京都 River Ribbons

Missing Kyoto, I was recently looking through all my photos from Japan (I have tonnes). I particularly miss walking to work down the Kamogawa, the river that flows through the East side of Kyoto. One of the advantages of living near such a beautiful river for a whole year is getting to see it in all seasons and weathers. If you look at the map of Kyoto, it is divided by several ribbons of blue, and each one represents some of the most beautiful scenery in the city. I am therefore writing this post to celebrate and reflect on not only the Kamogawa, but all the rivers in Kyoto. Please note that in this post I am using the suffix ‘gawa’ or ‘kawa’  to mean river, so rather than writing ‘Kamo River’, I am choosing to write Kamogawa, as those are the names I am familiar with. 

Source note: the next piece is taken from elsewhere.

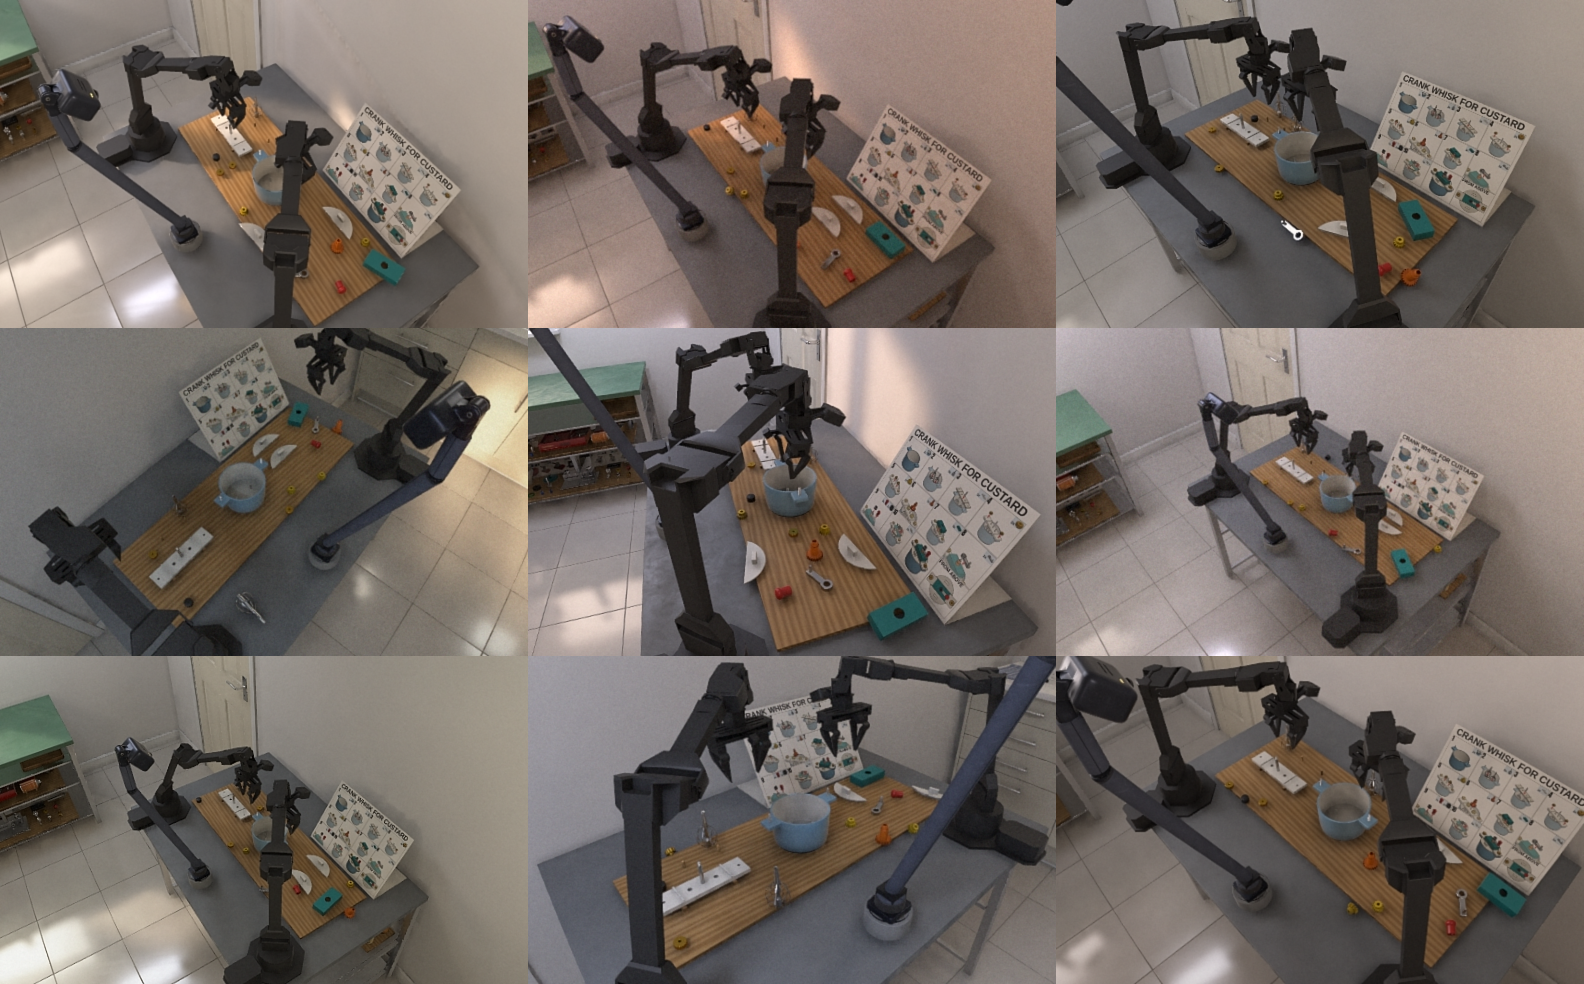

All the rivers in Kyoto join the Yodogawa 淀川 to the south of the city, meeting the sea in Osaka Bay. Before they reach this main river and lose their individuality, four main rivers flow through the city, each with a different character. Allow me to introduce them to you.

The giant of this group is the Katsuragawa 桂川. Slow and wide, it flows through Arashiyama in the West of Kyoto, wending it way past mountains and houses, and passing under the famous Togetsukyo Bridge (渡月橋 ‘moon-crossing bridge’) on its way to join the Yodogawa. I saw this river frequently as I took many trips to Arashiyama, a popular tourist spot, with friends. This river is particularly beautiful in twilight, with the shadows of the mountains on one side and the warm lights of Arashiyama on the other.

The Katsuragawa also stars in parts of the epic Tale of Genji, written in the 11th Century by noblewoman Murasaki Shikibu. The Tale of Genji is an extraordinary piece of writing, and though I’ve only read a little, I still recommend it to anyone interested in the ancient Japanese court and its customs, or in Japanese literature and culture as a whole. The most amusing quirk of the book, and something that nicely sums up some of the difficulties of learning Japanese, is that at the time it was written referring to people by name was considered rude, so the author refers to her characters by their station in life for men, or by the colour of their clothing for women, making it a little difficult to follow as the characters often change ‘name’. Though it is no longer rude to refer to people by name, you now can’t really say the word ‘you’ to or about someone without it being rude, so the challenges persist.

Next we have the Shirakawa 白川, literally meaning ‘white river’, named after the abundance of white sand and stones it carries through the city. It is often known as a canal in English, but there has always been a river flowing through the city under this name, it was simply diverted as part of city planning works in the 17th Century. The Shirakawa flows through Gion, one of Kyoto’s geisha districts, before joining with the Kamogawa. This river flows behind tea houses and under tiny bridges, making it very photogenic. As this is the one part of the river I apparently never took pictures of, despite going a few times, here are a couple of pictures from Wikimedia Commons, just so you know what I’m talking about.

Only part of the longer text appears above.